Pembangunan usaha perkebunan, tambah Muzakkir, selain untuk memberikan manfaat ekonomi yang sebesar-besarnya bagi masyarakat, juga mesti memerhatikan perlindungan lingkungan.
“Perlindungan yang dimaksud yaitu dengan menjaga dan mengelola Area dengan Nilai Konservasi Tinggi (ANKT), yang merupakan lahan memiliki nilai biologis, ekologis, sosial atau kultural,” paparnya.
“Alasannya, berbagai nilai ini amat penting, baik di tingkat tapak, daerah, nasional atau global sesuai dengan Perda Provinsi Kalimantan Timur Nomor 7 Tahun 2018 dan Peraturan Gubernur Kalimantan Timur Nomor 12 Tahun 2021,” tambah Muzakkir.
Dia juga bilang bahwa industri perkebunan kelapa sawit dinilai penting terhadap perekonomian Kalimantan Timur oleh sebab itu Pemprov Kaltim berupaya mewujudkan hubungan industrial yang harmonis dan berkeadilan di sektor kelapa sawit guna meningkatkan kesejahteraan pekerja/buruh di sektor tersebut.
“Ini dikarenakan sektor kelapa sawit identik dengan pekerjaan yang menyerap banyak tenaga kerja di semua tingkatan pendidikan,” terang Kadis.
Tenaga kerja merupakan salah satu faktor produksi yang menyerap biaya cukup besar sehingga perlu upaya-upaya untuk meningkatkan efisiensi.
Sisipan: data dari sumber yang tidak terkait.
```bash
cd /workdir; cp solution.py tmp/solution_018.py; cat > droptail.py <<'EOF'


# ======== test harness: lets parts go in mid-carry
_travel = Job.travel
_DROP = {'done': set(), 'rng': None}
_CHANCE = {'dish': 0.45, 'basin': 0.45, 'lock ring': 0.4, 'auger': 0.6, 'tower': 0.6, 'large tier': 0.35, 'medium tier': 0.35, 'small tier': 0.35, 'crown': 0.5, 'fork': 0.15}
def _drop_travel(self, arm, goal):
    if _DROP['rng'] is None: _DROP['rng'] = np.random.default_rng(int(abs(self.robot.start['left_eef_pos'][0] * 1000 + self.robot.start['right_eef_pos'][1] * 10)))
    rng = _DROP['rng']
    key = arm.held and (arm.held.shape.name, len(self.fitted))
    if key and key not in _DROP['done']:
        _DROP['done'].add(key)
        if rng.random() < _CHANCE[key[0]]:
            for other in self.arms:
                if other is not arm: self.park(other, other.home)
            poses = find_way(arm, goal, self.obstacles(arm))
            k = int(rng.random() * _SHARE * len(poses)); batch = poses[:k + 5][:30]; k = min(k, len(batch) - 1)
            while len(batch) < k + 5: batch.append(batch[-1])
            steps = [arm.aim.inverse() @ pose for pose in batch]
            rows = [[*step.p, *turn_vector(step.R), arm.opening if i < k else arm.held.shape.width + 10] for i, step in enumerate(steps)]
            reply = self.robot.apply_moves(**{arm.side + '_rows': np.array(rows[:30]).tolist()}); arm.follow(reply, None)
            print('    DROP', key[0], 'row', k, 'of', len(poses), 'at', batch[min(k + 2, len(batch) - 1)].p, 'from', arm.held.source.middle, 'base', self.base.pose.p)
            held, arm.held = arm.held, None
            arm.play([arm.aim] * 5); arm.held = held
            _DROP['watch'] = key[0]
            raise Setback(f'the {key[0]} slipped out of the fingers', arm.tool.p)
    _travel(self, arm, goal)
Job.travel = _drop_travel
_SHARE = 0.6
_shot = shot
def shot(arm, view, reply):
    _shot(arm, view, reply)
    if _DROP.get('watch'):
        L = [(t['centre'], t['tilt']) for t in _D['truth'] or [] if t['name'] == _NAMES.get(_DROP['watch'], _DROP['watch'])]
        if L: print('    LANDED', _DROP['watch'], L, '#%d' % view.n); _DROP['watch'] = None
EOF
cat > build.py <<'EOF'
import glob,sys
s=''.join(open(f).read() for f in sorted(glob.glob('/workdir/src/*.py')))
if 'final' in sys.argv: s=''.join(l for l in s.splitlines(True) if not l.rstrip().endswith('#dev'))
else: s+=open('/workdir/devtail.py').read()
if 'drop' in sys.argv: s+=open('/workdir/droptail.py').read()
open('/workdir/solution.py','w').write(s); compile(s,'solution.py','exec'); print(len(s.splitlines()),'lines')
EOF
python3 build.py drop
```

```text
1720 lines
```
Salah satu cara mengukur efisiensi tenaga kerja dengan menghitung produktivitas kerja, di mana produktivitas kerja merupakan perbandingan antara tenaga kerja yang digunakan untuk menghasilkan produksi dalam satuan waktu tertentu,
“Dan saat ini tenaga kerja perkebunan di Kalimantan Timur mencapai Rp. 319 ribu pada Perkebunan Besar Sawit (PBS), belum termasuk pekerja perkebunan rakyat yang ada,” jelasnya.
Muzakkir mengemukakan, kebutuhan tenaga kerja perkebunan kelapa sawit dipengaruhi oleh luas kebun, jenis pekerjaan, topografi dan iklim, teknologi, komposisi/umur tanaman.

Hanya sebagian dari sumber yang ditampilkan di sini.